Le langage -c'est le premier temps du texte -est en effet
dépositaire (
« s'est incorporé à ») d'une croyance qui s'est cristallisée en
lui,
et qui est devenue grégaire à ses yeux.
C'est la croyance, qu'exprime
la présence de l'adjectif
« métaphysique », en un monde des Idées,
croyance héritée de Platon (gracieusement visé par l'expression
« notre
plus vieux fonds
» ).
Dans le texte, cette croyance est maladive et
compulsive en ce qu'elle nous détourne de ce qui est à ses yeux la seule
valeur, mais aussi celle qui réclame le plus de courage et d'oubli : la Vie.
Pour faire face à la vie et la célébrer, il faut se délivrer, se débarrasser de
cette croyance :
ce serait la tâche d'un surhomme, d'un Zarathoustra.

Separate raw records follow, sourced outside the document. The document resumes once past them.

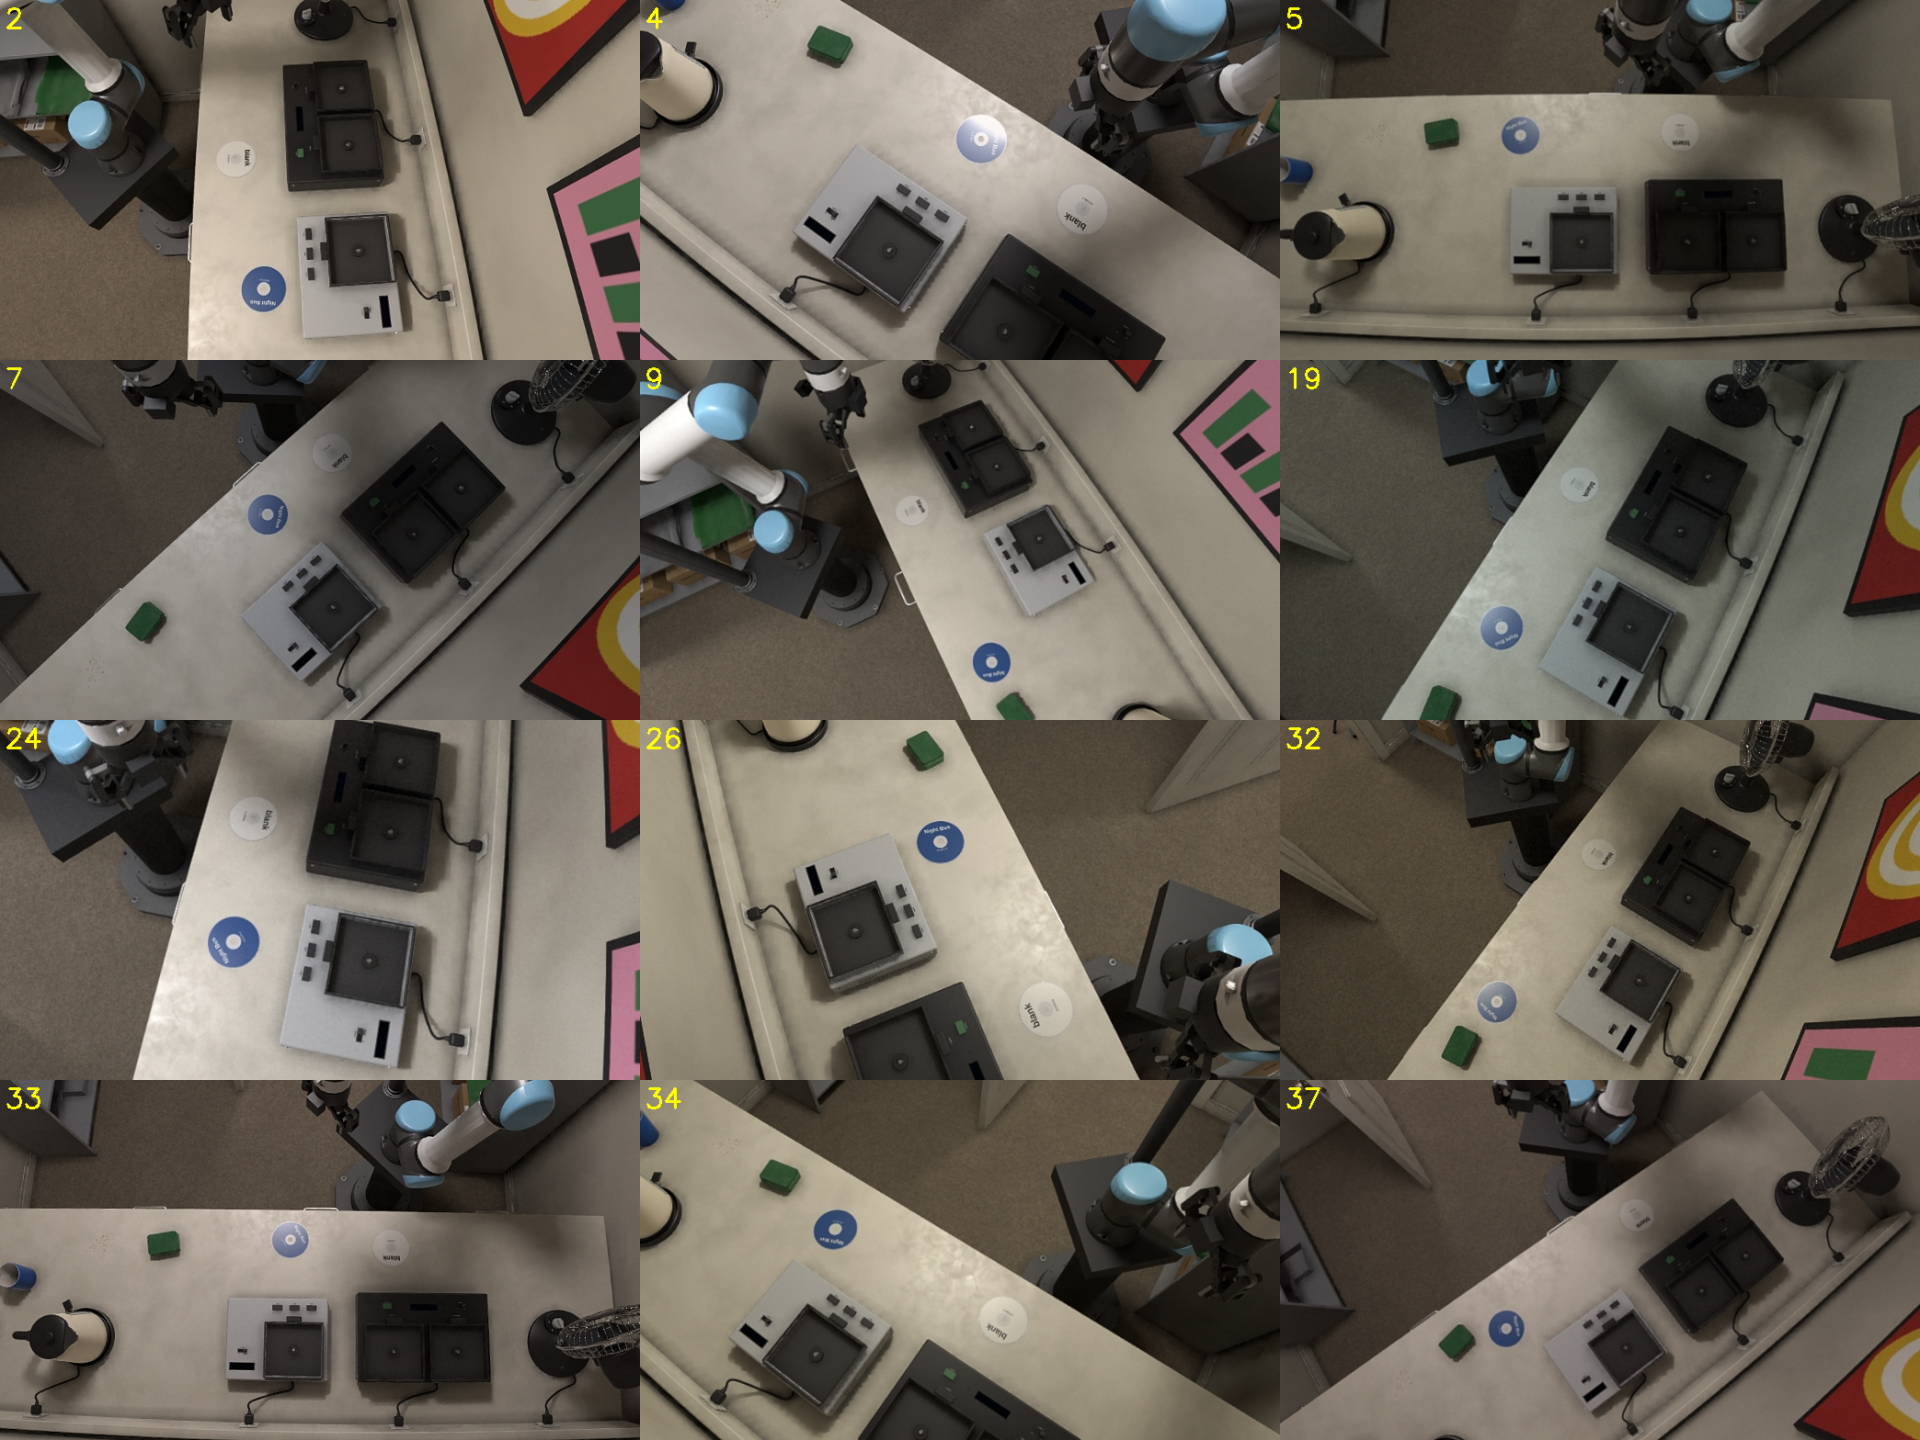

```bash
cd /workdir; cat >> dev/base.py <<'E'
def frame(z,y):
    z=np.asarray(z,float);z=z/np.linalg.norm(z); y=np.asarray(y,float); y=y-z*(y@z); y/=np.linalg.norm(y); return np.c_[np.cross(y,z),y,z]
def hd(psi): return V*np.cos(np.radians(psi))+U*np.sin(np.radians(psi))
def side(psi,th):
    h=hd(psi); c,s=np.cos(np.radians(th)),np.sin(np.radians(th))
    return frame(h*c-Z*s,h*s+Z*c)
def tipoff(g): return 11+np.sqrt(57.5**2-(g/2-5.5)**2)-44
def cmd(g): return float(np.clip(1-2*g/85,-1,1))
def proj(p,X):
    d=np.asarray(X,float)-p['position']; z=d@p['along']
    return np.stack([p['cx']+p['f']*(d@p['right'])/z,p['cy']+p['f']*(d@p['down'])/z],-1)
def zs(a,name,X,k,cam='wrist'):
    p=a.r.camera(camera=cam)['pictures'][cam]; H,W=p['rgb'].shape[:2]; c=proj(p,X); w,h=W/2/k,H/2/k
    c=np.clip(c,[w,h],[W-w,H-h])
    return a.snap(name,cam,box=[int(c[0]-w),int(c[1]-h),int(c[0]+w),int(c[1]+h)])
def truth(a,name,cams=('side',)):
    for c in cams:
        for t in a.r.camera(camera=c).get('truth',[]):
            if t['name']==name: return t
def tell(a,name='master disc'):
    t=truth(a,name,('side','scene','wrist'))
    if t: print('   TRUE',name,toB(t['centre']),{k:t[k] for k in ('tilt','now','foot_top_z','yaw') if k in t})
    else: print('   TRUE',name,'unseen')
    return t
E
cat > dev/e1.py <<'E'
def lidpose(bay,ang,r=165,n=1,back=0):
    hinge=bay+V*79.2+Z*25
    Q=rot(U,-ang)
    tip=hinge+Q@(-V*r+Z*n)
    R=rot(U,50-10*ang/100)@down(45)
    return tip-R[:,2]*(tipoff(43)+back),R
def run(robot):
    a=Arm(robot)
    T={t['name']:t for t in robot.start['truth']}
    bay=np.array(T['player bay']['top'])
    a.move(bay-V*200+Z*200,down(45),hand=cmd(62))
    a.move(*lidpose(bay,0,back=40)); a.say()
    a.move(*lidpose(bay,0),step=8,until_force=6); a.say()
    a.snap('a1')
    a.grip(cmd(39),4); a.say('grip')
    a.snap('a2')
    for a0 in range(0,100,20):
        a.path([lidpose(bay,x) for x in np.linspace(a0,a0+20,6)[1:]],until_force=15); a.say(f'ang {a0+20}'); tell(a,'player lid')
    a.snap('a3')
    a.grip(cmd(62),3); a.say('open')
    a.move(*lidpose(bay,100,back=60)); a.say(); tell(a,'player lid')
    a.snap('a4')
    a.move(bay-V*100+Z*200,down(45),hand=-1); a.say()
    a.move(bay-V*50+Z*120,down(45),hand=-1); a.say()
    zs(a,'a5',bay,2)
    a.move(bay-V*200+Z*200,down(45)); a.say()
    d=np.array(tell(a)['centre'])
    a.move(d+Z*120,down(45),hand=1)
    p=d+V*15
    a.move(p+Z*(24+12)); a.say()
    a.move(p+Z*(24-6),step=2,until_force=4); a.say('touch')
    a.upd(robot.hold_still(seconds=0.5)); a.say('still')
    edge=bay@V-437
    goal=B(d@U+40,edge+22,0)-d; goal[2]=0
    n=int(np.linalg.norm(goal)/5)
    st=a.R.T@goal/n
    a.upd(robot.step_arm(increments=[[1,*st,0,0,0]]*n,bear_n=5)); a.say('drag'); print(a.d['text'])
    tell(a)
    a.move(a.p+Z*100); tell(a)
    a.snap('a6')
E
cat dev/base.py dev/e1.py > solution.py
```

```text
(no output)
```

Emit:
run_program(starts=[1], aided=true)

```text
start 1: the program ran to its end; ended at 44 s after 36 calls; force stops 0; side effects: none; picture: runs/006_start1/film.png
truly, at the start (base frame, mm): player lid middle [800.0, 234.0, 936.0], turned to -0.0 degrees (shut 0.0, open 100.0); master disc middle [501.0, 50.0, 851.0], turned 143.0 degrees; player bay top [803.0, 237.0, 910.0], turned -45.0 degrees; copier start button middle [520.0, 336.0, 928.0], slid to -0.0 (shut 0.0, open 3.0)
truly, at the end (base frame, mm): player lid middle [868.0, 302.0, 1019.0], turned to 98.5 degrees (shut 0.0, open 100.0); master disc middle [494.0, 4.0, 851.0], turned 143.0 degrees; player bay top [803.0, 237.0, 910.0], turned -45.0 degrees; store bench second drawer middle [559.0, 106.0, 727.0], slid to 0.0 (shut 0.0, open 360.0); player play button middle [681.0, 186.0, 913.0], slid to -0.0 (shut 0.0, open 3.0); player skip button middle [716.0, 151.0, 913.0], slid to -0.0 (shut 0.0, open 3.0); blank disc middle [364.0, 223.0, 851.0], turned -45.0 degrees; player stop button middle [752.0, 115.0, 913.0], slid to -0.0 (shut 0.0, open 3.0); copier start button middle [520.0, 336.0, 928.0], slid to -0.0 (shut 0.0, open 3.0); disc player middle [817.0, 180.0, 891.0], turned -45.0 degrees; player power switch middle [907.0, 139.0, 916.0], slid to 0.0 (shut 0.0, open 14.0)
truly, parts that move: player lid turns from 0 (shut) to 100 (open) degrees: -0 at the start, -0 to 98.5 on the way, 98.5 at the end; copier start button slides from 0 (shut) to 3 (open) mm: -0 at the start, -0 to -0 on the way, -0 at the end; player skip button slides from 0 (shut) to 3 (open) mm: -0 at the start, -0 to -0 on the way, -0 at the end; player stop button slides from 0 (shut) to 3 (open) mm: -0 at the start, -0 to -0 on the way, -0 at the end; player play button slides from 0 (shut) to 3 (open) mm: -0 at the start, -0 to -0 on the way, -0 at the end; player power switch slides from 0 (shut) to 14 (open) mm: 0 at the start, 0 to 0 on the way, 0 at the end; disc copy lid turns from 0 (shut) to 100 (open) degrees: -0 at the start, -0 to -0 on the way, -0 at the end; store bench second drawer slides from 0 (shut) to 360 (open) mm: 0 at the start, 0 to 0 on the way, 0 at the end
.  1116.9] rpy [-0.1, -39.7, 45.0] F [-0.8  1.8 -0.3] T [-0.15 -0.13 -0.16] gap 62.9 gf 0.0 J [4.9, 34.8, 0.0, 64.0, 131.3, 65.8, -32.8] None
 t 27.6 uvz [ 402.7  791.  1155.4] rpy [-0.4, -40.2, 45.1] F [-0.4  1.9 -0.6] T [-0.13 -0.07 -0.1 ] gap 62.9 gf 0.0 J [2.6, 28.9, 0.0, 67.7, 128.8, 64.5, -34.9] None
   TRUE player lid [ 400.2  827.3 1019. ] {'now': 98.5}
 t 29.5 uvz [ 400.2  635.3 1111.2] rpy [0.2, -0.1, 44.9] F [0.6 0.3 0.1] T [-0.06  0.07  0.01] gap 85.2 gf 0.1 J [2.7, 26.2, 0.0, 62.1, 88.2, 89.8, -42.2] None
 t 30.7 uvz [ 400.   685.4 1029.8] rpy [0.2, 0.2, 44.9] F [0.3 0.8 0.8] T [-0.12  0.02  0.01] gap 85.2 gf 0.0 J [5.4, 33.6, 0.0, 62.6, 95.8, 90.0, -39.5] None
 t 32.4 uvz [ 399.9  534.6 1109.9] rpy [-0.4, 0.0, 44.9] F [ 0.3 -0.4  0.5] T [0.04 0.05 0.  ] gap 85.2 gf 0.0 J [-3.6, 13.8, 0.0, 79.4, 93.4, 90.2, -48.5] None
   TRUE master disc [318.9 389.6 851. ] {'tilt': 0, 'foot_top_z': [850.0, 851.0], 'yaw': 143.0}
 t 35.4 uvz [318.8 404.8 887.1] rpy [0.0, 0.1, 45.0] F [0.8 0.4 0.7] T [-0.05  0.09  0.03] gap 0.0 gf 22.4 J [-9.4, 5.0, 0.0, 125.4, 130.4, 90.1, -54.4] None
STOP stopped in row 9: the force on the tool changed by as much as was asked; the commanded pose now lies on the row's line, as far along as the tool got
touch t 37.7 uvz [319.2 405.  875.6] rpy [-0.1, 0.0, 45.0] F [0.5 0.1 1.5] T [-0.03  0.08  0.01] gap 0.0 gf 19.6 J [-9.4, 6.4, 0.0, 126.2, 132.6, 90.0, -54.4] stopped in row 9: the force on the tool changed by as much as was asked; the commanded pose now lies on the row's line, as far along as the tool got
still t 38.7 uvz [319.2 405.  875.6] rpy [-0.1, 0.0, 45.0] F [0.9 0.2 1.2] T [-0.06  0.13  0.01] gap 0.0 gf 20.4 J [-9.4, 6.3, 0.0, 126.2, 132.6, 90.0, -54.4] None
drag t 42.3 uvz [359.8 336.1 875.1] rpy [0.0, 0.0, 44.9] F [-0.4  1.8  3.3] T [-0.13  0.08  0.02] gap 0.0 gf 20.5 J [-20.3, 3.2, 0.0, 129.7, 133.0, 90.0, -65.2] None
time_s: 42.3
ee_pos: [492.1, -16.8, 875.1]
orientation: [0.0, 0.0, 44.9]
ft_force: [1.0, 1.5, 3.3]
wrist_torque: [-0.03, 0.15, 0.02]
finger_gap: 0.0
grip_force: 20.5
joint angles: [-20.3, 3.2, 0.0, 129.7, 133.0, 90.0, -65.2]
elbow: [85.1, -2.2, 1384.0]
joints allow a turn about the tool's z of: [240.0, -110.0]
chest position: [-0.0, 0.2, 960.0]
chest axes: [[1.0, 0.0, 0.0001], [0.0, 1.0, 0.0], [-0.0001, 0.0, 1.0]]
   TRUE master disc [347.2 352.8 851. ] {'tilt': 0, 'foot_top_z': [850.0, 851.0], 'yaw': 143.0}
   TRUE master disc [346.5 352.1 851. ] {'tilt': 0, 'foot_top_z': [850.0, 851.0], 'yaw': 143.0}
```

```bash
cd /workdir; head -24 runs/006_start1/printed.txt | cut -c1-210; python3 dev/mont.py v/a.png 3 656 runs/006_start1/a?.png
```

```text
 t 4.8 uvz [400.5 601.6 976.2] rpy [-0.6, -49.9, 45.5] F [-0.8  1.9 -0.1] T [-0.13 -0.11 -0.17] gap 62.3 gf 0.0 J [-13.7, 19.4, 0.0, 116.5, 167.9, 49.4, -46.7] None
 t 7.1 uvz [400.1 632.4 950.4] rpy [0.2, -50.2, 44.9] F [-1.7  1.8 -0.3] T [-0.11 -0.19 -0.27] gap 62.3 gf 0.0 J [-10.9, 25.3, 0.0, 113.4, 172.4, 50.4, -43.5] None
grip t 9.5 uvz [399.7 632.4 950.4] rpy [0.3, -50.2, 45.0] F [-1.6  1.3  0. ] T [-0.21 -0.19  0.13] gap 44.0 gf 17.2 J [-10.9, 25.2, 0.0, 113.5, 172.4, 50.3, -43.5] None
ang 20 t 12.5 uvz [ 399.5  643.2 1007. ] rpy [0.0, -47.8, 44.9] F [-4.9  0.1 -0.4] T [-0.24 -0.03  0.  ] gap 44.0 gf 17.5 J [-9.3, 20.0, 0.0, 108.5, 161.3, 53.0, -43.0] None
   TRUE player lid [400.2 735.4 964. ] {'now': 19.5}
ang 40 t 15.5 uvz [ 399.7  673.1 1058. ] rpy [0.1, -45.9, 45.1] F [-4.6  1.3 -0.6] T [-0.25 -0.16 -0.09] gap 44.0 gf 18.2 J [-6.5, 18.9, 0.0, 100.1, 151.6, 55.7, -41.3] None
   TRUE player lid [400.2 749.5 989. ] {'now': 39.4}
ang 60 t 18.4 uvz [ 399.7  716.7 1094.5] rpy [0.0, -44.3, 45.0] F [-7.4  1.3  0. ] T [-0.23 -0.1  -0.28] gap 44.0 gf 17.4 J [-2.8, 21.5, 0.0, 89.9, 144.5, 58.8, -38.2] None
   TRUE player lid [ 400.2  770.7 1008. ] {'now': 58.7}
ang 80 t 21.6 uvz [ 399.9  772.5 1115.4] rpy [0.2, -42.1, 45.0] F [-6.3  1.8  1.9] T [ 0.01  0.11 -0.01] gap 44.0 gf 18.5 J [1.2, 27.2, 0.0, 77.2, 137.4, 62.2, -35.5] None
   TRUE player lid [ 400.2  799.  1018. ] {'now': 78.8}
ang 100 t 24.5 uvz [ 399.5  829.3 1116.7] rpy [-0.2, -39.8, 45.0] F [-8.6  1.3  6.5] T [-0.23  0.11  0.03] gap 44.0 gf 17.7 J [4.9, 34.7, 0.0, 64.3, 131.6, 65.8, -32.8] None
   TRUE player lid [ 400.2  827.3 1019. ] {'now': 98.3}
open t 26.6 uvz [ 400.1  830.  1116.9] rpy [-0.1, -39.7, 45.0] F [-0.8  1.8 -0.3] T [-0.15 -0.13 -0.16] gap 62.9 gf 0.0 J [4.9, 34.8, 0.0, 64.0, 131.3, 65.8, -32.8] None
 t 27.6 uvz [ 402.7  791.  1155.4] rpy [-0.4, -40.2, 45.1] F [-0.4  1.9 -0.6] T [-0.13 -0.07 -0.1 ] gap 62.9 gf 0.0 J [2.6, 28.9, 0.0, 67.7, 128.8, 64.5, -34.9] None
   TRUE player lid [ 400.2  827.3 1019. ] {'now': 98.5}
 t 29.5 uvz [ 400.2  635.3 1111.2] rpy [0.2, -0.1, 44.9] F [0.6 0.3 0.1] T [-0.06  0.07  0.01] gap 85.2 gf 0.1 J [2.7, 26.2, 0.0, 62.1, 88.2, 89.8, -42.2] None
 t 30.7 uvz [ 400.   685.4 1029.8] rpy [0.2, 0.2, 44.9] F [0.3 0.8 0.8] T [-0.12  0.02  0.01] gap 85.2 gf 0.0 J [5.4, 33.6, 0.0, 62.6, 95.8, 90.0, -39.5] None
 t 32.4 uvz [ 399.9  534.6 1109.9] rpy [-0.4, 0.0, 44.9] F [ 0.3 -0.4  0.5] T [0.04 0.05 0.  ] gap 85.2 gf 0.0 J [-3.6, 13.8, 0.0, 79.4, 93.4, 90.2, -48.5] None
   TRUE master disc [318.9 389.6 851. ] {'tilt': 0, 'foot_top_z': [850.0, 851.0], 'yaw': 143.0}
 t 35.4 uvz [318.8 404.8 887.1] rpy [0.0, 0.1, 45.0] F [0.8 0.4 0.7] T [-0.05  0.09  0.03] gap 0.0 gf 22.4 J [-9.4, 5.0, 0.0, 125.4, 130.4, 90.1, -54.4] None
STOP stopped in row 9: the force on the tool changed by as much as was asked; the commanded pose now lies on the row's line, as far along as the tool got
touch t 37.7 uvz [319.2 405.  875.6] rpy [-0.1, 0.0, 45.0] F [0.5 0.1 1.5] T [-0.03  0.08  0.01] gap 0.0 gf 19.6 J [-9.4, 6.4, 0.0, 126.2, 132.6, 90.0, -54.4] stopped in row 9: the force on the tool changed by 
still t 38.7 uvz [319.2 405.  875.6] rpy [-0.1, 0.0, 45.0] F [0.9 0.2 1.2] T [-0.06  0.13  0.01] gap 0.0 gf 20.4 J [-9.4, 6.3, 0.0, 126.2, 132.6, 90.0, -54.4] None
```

Cette nécessité est d'autant plus ardente aux yeux de Nietzsche que la
pensée est menacée (
« nous devrions cesser de penser, si ...
» ), prise entre
le
marteau métaphysique et l'enclume du langage : l'expression
« catégorie grammaticale », qui renvoie au concept, témoigne de ce que
la
grammaire est devenue métaphysique, et la métaphysique
grammaticale.
C'est pourquoi, dans un second temps du texte (à partir de
« les philosophes » ), Nietzsche lie les difficultés qui attendent les
philosophes sur le chemin de cette libération à la profondeur
de la
sédimentation métaphysique du langage.
Descartes, par exemple, fait
partie de ceux qui sont ici visés, des victimes d'une croyance induite par
la grammaire en une valeur ontologique.
En un autre texte, Nietzsche
prend le
«je pense » pour exemple de ce piège grammatical : certes il y a
en moi de la pensée, mais croire que c'est moi qui pense, c'est croire que
le
«je » grammatical est bien le sujet.
La raison cartésienne comme
« fragment du monde métaphysique » n'est rien d'autre qu'une
superstition grammaticale.
Mais l'autorité d'un Platon et d'un Descartes,
et une longue tradition ont fait le reste : le pessimisme que Nietzsche
manifestait dès le début du texte (
« à supposer que nous réussissions » ...
)
trouve en écho, à la fin du texte, la quasi-fatalité de la régression.
C'est
donc malgré les croyances grammaticales qu'il faut tenter de
philosopher : le philosophe a bien du mal à se défaire des « filets du
langage»..
»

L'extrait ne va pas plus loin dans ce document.